23/07/2018 - 8:54
Embora em nada se pareça a um coração humano, a peça de metal com mangueira que a cardiologista Juliana Giorgi segura na mão direita (foto ao lado) é o mais moderno “coração artificial” que existe – o HeartMate3 Left Ventricular Assist System (HM3), da empresa americana de cuidados com a saúde Abbott. O primeiro implante desse dispositivo no Brasil ocorreu em março, no Hospital Sírio Libanês, em São Paulo, pelas mãos do cirurgião Fábio Jatene e sob a supervisão do holandês Jaap Lahpor, consultor da Abbott. Juliana fez todo o acompanhamento clínico do paciente de 72 anos que recebeu o novo modelo. Ele está se recuperando muito bem.

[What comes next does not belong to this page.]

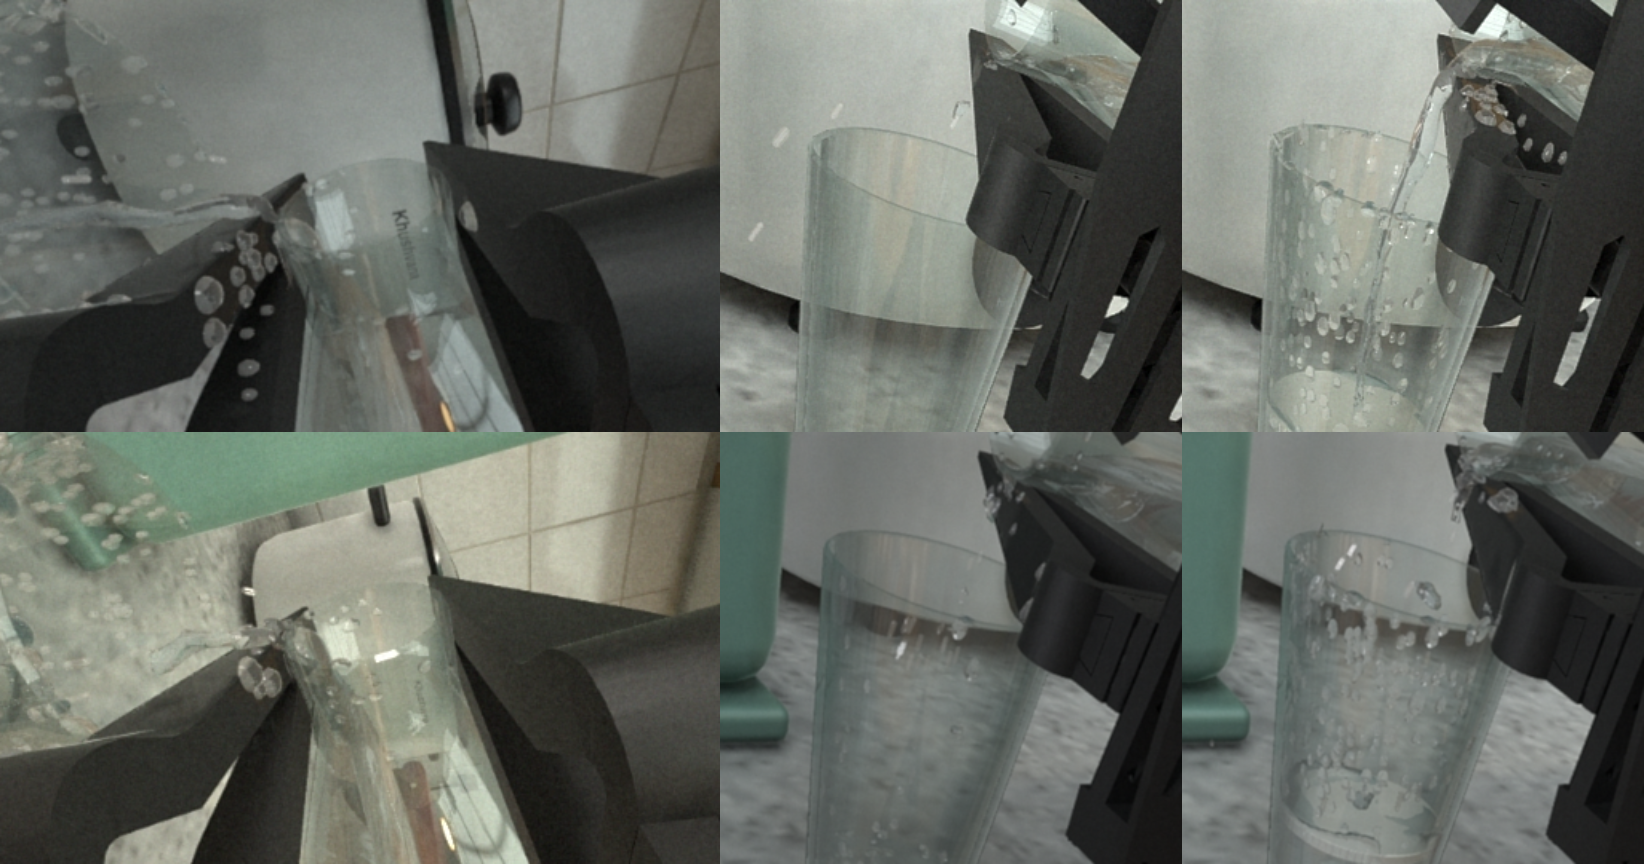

Apesar de serem mais conhecidos como “corações artificiais”, equipamentos como esses não substituem o órgão por completo. Mas podem ser a solução temporária ou definitiva para pacientes com insuficiência cardíaca avançada, quando tratamentos com remédios já não dão mais resultado. Esses “corações de aço” dão assistência ao ventrículo esquerdo, que garante o bombeamento adequado do sangue oxigenado para todo o corpo. Eles têm grande potencial para tirar muitos pacientes da lista de espera por um transplante de coração ou, pelo menos, para lhes dar condições de aguardar a chamada.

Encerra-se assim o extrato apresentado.